Acacia caroleae, commonly known as carol's wattle, carole's wattle or narrow-leaf currawong, or is a species of flowering plant in the family Fabaceae and is endemic to eastern Australia. It is an erect shrub or tree with many more or less parallel branches, fissured, dark grey bark, flat, linear phyllodes, spikes of golden yellow flowers, and oblong, wrinkled pods.

==Description==
Acacia caroleae is an erect shrub or tree that typically grows to a height of up to 7 m and has many branches that grow more or less parallel to the main stem. It has dark grey bark that is corrugated and longitudinally fissured. The branchlets are a pinkish to dull purplish red, glabrous, angular and often resinous. Its phyllodes are linear, flat, 50–140 mm long, 1.5–4 mm wide and leathery with a conspicuous midvein.

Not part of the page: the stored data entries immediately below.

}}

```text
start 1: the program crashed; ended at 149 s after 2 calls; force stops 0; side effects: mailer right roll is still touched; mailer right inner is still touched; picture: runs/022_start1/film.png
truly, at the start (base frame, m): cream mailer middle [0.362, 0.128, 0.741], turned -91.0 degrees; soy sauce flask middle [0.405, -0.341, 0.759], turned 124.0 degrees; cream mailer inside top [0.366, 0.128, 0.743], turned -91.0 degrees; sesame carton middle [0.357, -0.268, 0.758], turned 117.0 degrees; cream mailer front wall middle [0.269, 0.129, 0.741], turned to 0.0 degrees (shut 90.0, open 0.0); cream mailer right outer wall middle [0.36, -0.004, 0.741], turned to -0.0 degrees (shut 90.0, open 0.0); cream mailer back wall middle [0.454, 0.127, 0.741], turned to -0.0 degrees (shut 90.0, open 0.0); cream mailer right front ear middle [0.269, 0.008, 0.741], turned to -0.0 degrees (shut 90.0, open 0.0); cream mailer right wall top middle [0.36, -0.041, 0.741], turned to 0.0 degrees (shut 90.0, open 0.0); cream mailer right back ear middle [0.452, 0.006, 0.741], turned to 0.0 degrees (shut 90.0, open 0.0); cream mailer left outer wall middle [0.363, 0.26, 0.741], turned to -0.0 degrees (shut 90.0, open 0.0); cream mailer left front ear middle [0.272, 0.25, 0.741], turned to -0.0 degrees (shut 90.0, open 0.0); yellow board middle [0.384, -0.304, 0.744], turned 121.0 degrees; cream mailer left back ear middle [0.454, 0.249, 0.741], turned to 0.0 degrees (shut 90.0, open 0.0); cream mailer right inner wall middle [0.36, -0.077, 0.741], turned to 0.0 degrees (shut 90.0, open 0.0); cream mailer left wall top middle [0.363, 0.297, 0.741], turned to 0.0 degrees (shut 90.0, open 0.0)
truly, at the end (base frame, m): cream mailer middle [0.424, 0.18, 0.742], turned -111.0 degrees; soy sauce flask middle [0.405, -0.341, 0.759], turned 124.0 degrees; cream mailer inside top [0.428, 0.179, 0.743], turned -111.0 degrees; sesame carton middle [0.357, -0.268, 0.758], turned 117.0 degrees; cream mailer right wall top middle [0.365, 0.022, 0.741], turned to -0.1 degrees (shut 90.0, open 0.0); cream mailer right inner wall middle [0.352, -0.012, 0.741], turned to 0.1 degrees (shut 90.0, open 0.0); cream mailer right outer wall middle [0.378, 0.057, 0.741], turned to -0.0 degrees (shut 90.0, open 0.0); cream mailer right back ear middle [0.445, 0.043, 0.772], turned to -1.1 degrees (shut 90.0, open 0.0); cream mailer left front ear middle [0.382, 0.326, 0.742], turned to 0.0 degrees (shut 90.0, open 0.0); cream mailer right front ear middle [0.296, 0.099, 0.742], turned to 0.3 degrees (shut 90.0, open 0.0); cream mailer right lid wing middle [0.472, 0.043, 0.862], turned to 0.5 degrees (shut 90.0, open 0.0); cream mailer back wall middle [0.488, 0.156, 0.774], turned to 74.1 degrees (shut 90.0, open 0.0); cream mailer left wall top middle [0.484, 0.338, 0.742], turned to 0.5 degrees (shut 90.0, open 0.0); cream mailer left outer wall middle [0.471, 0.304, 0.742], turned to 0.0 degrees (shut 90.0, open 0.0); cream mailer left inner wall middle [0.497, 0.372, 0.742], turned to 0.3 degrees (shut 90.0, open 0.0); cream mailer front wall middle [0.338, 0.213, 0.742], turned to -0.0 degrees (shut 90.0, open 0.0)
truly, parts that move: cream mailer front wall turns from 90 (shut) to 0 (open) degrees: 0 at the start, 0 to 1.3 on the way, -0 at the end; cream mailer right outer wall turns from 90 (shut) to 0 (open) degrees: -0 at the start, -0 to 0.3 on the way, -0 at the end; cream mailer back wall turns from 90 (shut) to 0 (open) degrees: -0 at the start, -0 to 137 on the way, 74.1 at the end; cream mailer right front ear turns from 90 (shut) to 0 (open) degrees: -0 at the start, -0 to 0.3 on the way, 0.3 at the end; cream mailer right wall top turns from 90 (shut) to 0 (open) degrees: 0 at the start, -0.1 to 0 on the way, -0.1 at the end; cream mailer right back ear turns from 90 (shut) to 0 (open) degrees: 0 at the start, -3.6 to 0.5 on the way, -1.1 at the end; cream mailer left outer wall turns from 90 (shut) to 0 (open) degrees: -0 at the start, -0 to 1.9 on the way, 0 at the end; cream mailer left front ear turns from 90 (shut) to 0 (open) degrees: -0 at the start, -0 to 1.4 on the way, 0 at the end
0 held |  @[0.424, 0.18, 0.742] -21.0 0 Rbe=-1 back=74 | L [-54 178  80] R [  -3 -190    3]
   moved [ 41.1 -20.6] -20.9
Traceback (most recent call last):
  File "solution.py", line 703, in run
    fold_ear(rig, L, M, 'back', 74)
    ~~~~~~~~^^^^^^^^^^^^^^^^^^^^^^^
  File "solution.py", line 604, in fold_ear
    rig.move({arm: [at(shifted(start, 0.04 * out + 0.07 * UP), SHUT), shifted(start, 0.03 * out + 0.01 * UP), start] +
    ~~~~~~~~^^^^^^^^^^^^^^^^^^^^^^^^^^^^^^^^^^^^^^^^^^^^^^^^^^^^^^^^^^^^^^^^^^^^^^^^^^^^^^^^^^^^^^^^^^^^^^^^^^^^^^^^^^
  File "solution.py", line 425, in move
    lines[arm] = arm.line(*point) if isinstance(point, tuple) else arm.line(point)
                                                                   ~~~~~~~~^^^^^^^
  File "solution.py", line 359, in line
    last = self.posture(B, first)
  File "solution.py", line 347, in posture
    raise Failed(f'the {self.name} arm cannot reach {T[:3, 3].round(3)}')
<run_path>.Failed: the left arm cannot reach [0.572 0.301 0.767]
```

The flowers are golden yellow and borne in spikes 12–20 mm long in racemes up to 20 mm long. Flowering mainly occurs between August and October, and the pods are linear, wrinkled and glabrous 60–80 mm long and raised over the oblong, dark, blackish brown seeds 4.0–4.5 mm long.

==Taxonomy==
This species was first formally described in 1920 by Joseph Maiden who gave it the name Acacia doratoxylon var. angustifolia in the Journal and Proceedings of the Royal Society of New South Wales from specimens collected by Thomas Lane Bancroft near Eidsvold. In 1978, Leslie Pedley raised the variety to species status as A. caroleae in the journal Austrobaileya. The specific epithet (caroleae) is named for Carole Pedley, the wife of Leslie Pedley.

==Distribution==
Carol's wattle is widespread between Moura in central eastern Queensland to Gilgandra in central New South Wales, where it is found on hills and plains growing in sandy and alluvial soils. It is commonly found in disturbed areas and as a part of open Eucalyptus woodland or forest communities that are often dominated by species of Callitris.